Colette grimaces slightly, looking down at Lance with a I swear to God if you— expression on her face, only to finish that horrified look towards Doyle with a —say that one more time I'll slap you stare of wide green eyes. Swallowing nervously, she takes a step away from Doyle and looks over at Sable, her lips creeping up into a somewhat hesitant smile before she flashes a look over to Tasha, teeth toying with her lower lip, coffee cradled in both hands.

"Yesterday was… hectic. M'sorry I didn't introduce you guys. We got in here so late, and I haven't even gotten a chance to take you down to meet McRae yet." Huffing out a tired sigh, Colette turns and offers a look over to Tasha, leaning her head in a nod to Sable. "Tash, this is Sable a— a good friend of mine. She's got some bitchin' taste in music, I uh, I hadn't ever listened to Pink Floyd before. She— totally got me into them." It's as subtle of an inclusion about something left unspoken as Colette is going to give.

"Our guest of honor who is going to keep his comments to himself is Eric," she skips the Doyle part, he always seems to wince when she offers it, "and he's like the nicest guy in the world so don't ever treat him wrong, mn'kay?" Both of Colette's brows lift up as she gives that glowing remark, prancing to one side on her toes in an odd gait before coming to settle down on the arm of the sofa, leaning to hoop an arm around Magnes' shoulders as she stretches across the couch, mindful to balance her coffee.

"The dictionary of useless facts is Magnes, he's also a friend of mine and totally saved my life like— what— three times now?" There's a lopsided smile as she leans just a little bit away, ruffling one hand over Magnes' head. "Magnes can also totally fly. It's pretty awesome." There's a look to Eric, and Colette creeps her lips up into a toothy smile. "Did Gilly tell ya that we're staying here all week to help out?" All week.

At the compliment, the perceptive might notice a hint of wistful sadness in Eric's gaze for a moment — swiftly pushed away with a grin and a chuckle as he shakes his head, "I didn't say a word, bright eyes, not - a - word."

Once he's finished shedding his coat - and other things - Mala goes rushing over towards him with a gleeful declaration, "Santa!" That call turns Doyle's grin honest and wide, and he catches her up in one arm, hefting her up in against his upper arm where she perches triumphantly, even as he looks over to Colette. Then the others. Heavy-lidded eyes look dubious. "…no, I think she forgot to mention."
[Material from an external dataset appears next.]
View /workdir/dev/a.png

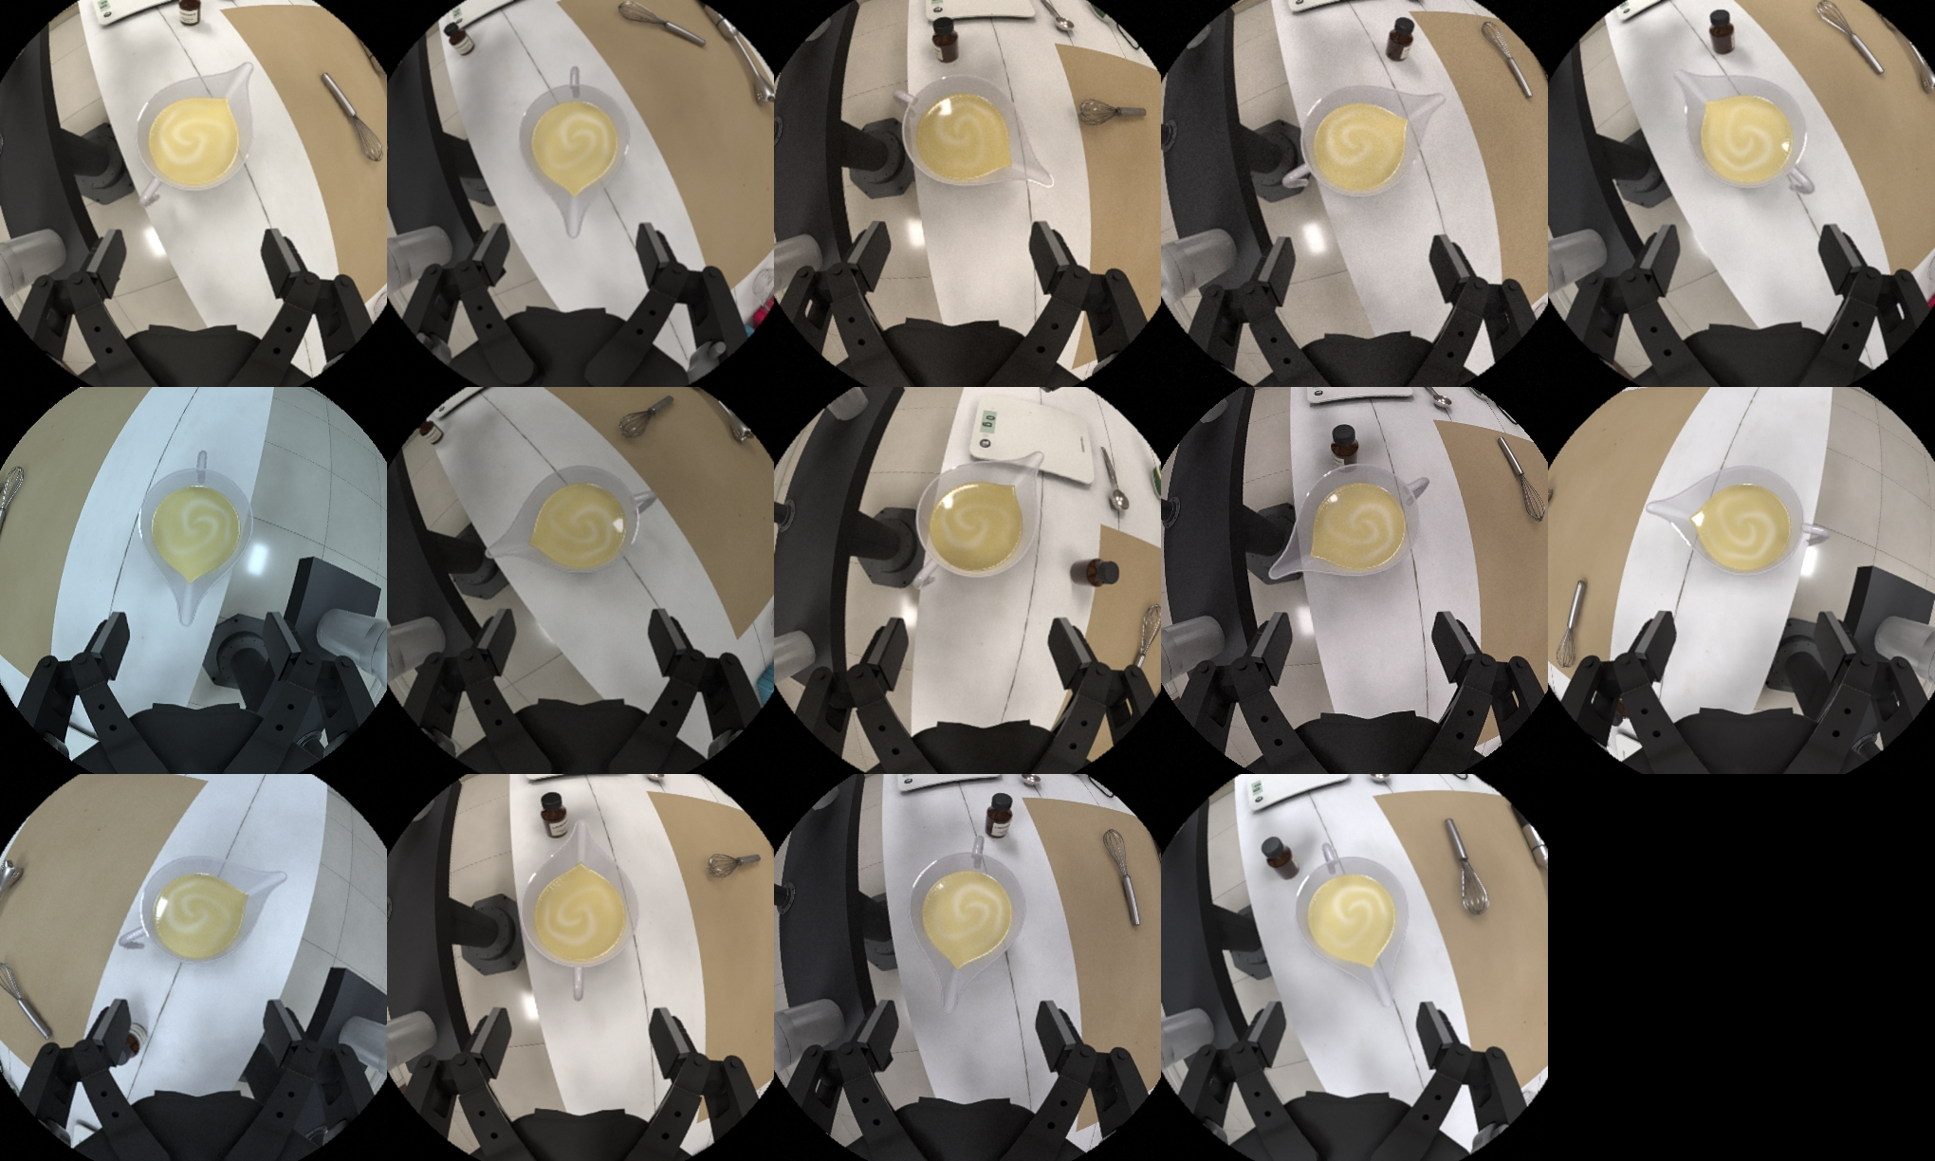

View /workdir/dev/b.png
He's going to need some xanax for this week.

Tasha brings the much-needed coffee up to her lips to take a swallow through pursed lips, slurping just slightly to avoid getting burnt as her brown eyes flicker from person to person as Colette gives the directions. "Pink Floyd… Dictionary… Santa. Got it," she says with a slow nod toward each in turn. Her cheeks color at Sable's wicked smile and what she catches of her comments to Colette.

She offers Magnes an extra smile — anyone who has saved Colette earns her tacit gratitude — before her eyes flicker back to Colette and she gives a little shake of her head.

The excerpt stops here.